Hong Bwee memang luar biasa. Tadi dalam keadaan terancam bahaya maut mengerikan, ternyata ia masih sempat memperhatikan gaya terjangan Ceng Liong ketika anak laki-laki itu menyerang biruang.

Mendengar penuturan puterinya, Tek Hoat segera menjura kepada kakek berpakaian petani hitam itu. Dia tahu bahwa di Himalaya berkeliaran banyak sekali pertapa-pertapa dan orang-orang tua yang sakti, maka diapun dapat menduga bahwa tentu kakek ini seorang yang sakti pula bersama muridnya.

“Kami menghaturkan banyak terima kasih atas budi pertolongan locianpwe dan adik kecil ini atas bantuan yang diberikan sehingga anak perempuan kami terhindar dari malapetaka.”

Hek-i Mo-ong cepat membalas penghormatan itu.
“Aih, taihiap sungguh membuat saya malu dengan sebutan locianpwe! Taihiap yang demikian perkasa, dapat membunuh biruang buas hanya dengan tangan kosong, sungguh amat mengagumkan dan belum pernah saya melihat kegagahan seperti itu. Saya hanyalah seorang tukang obat dan tukang sulap murahan saja, merasa mendapat kehormatan besar sekali dapat bertemu dengan taihiap. Perkenalkan, saya adalah Phang Kui atau biasa disebut Phang-sinshe. Saya melihat nona kecil yang gagah perkasa ini terluka pundaknya, dan juga dua orang nona itu luka-luka dan patah tulang lengannya. Kalau boleh, biarlah saya mengobati mereka.”

Tentu saja Tek Hoat mengangguk membolehkan dengan hati girang. Ketika dia bersama para pemburu mencari-cari anak perempuannya, dia tidak membawa perlengkapan obat.

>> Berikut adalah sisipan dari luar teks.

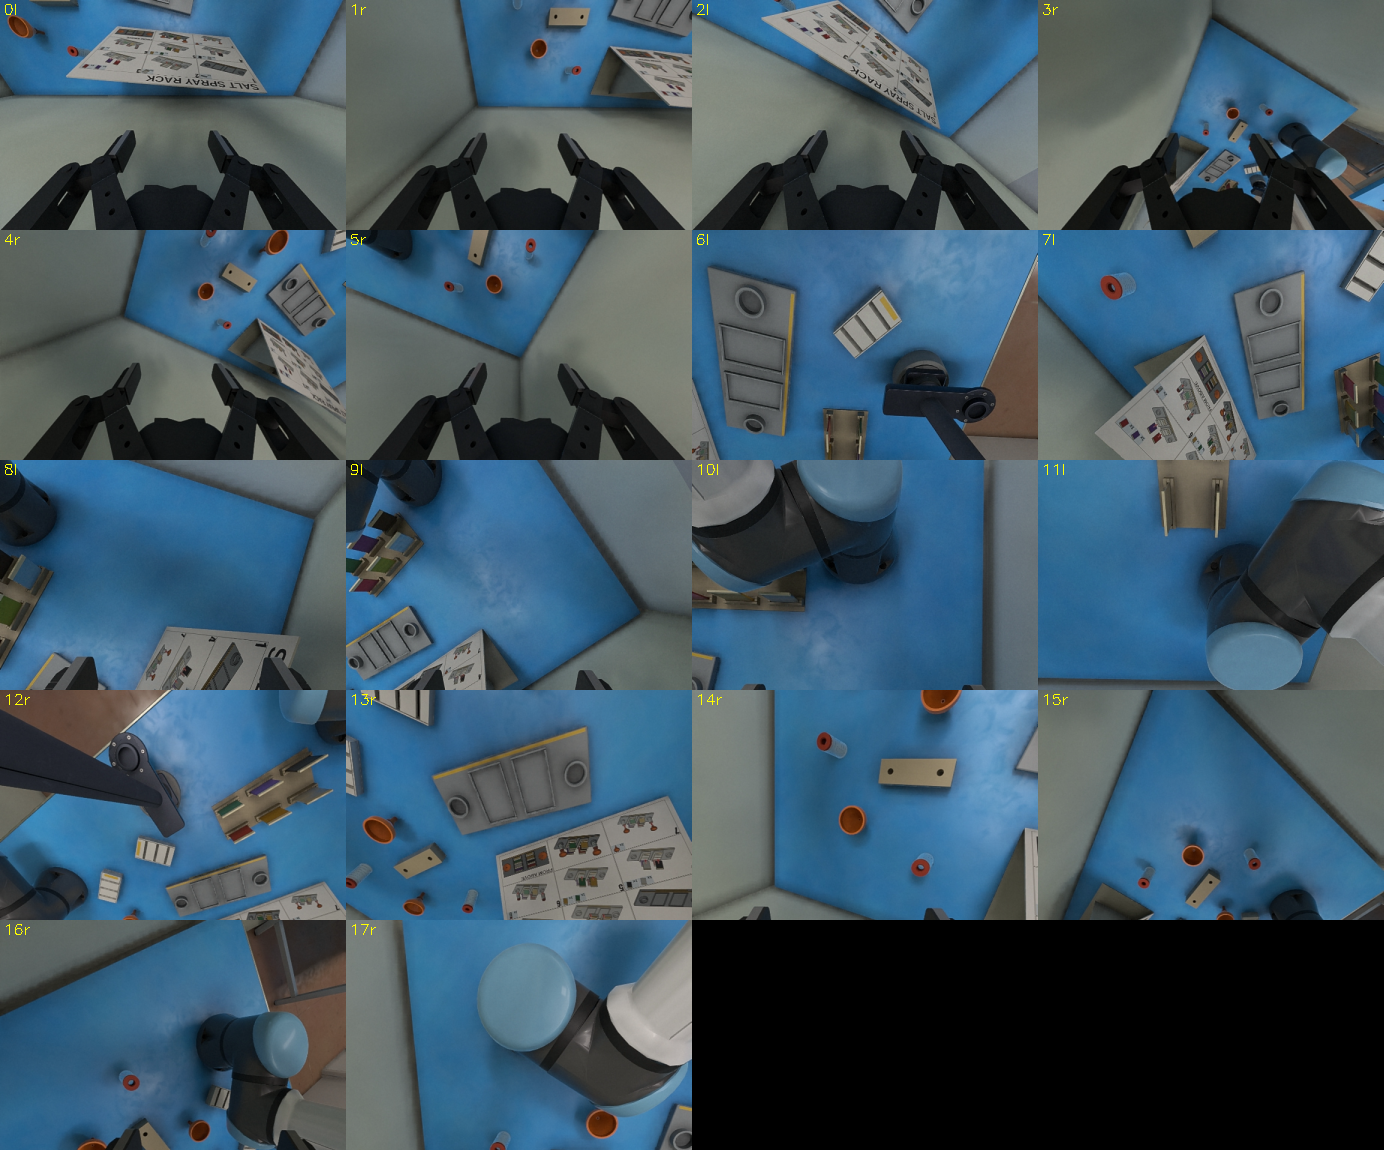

Phang-sinshe tanpa membuang waktu lagi cepat turun tangan. Mula-mula dia memeriksa dan mengobati luka di pundak Hong Bwee. Setelah diobati, barulah anak perempuan ini merasakan keperihan lukanya, akan tetapi ia tidak pernah mengeluh, hanya menggigit bibirnya, membuat Ceng Liong menjadi semakin kagum saja. Setelah itu Phang-sinshe lalu mengobati dua orang wanita pengawal itu dan sebagai seorang ahli silat yang pandai, Tek Hoat dapat melihat bahwa kakek ini memang ahli dalam hal pengobatan dan menyambung tulang patah. Maka diapun merasa semakin girang.